Most people won’t allow it until they exhaust themselves with pain and sorrow. “Stay with it…”
What if the answer to the teacher’s question had been… Joy?
What if I said: “What about my heart?”
And He said: “Tell me what you hold inside it?”
And I said: “It’s full of joy.”
What would He say then?
Would He say, “Hm, you better go find some pain and sorrow, ‘cuz that’s where the light enters you.”
I don’t think so.
I think He might say: “Ah, you have allowed the light of clarity and self-realization to enter you. How wonderful. Welcome home. Are you enjoying this life as fully as you might? Have you discovered yet that there is no limit to your joy, and to the growth and discovery and expansion that joy provides?”
There’s a popular belief today, a very old and persistent belief actually, rooted in the religious dogmas of the ages, that joy and suffering are bound together in equal measure, and also that growth or reward is a product of struggle or sacrifice.
These are self-fulfilling truths for those who believe and enact them, but they are not absolute. Not even close.

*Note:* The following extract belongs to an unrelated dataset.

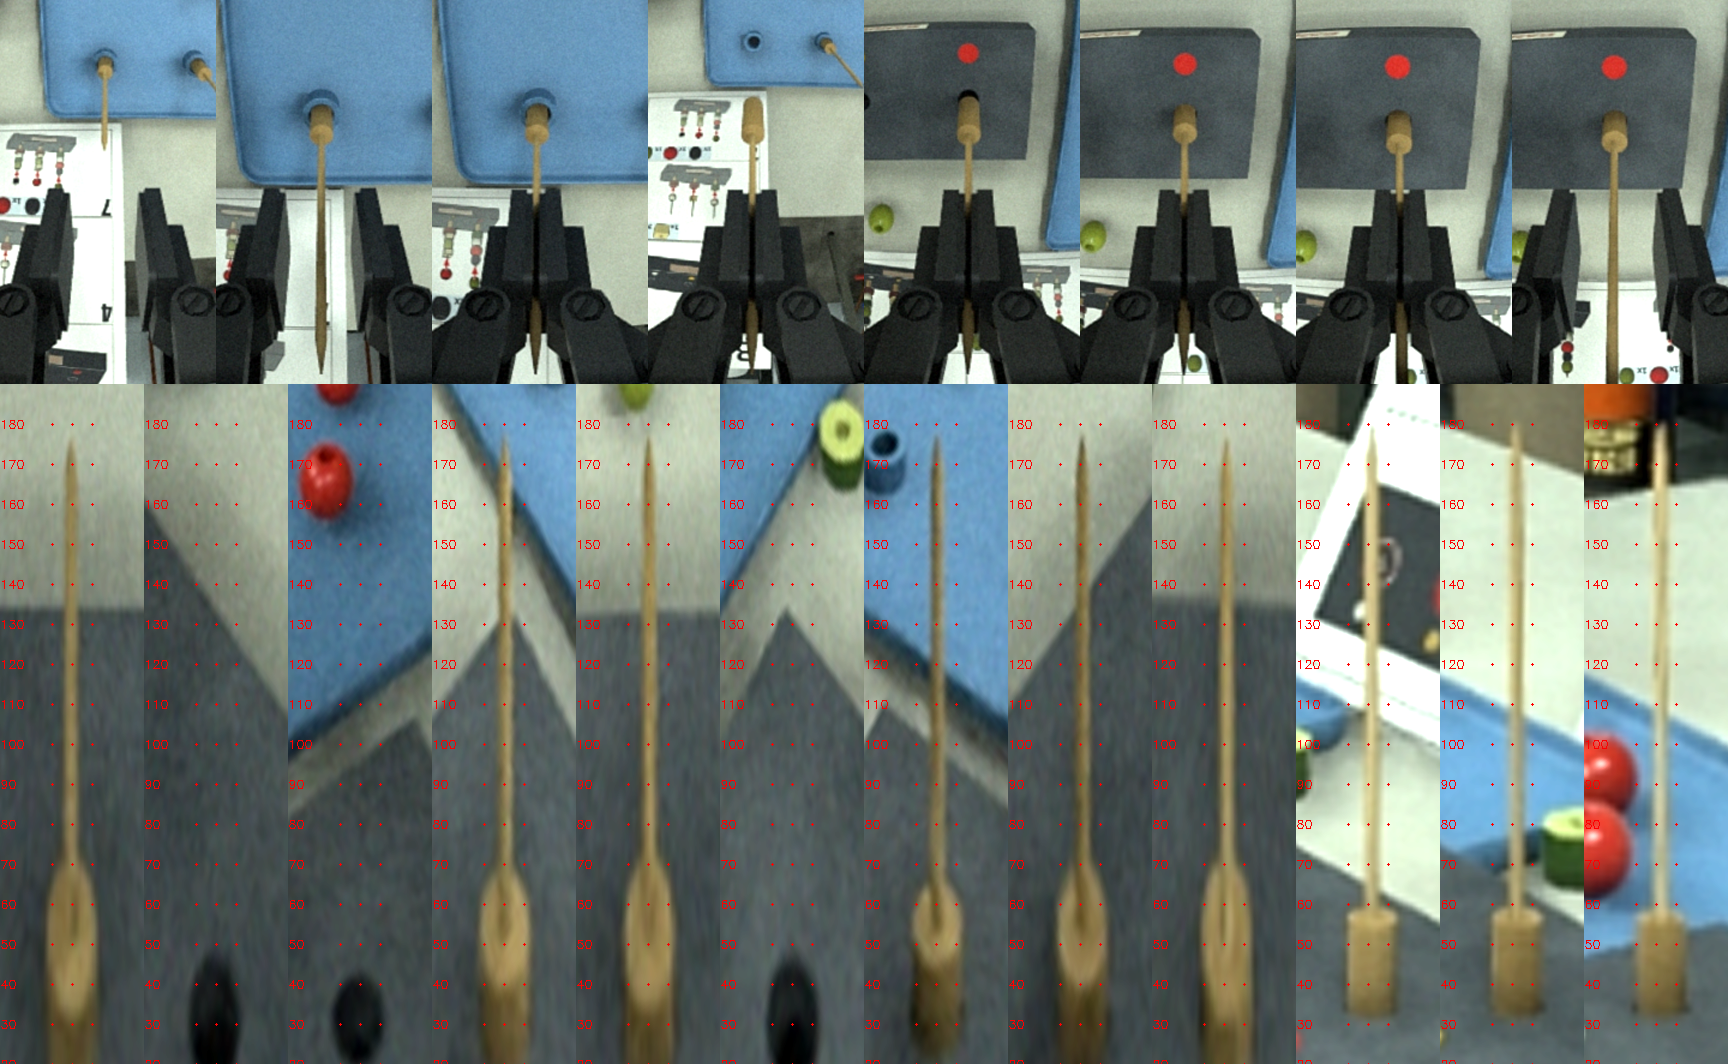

Plenty of people are living overwhelmingly joyful lives, with little suffering. And plenty of people are benefiting from the exhilarating growth that comes with the choice to embrace joy.
Rumi knew that joy is our nature, and he knew that pain and sorrow will sometimes be part of our life experience, and that this provides valuable contrast, prompting us always to let the light in, to remember again our essence.
His words soothe those who have not yet come to fully realize their essence as joy, and encourage those who know better but have temporarily wandered into the weeds, as we all will from time to time, only to experience the satisfaction of returning, again and again, with “eyes on the road” and “passion burning”, to our true Self.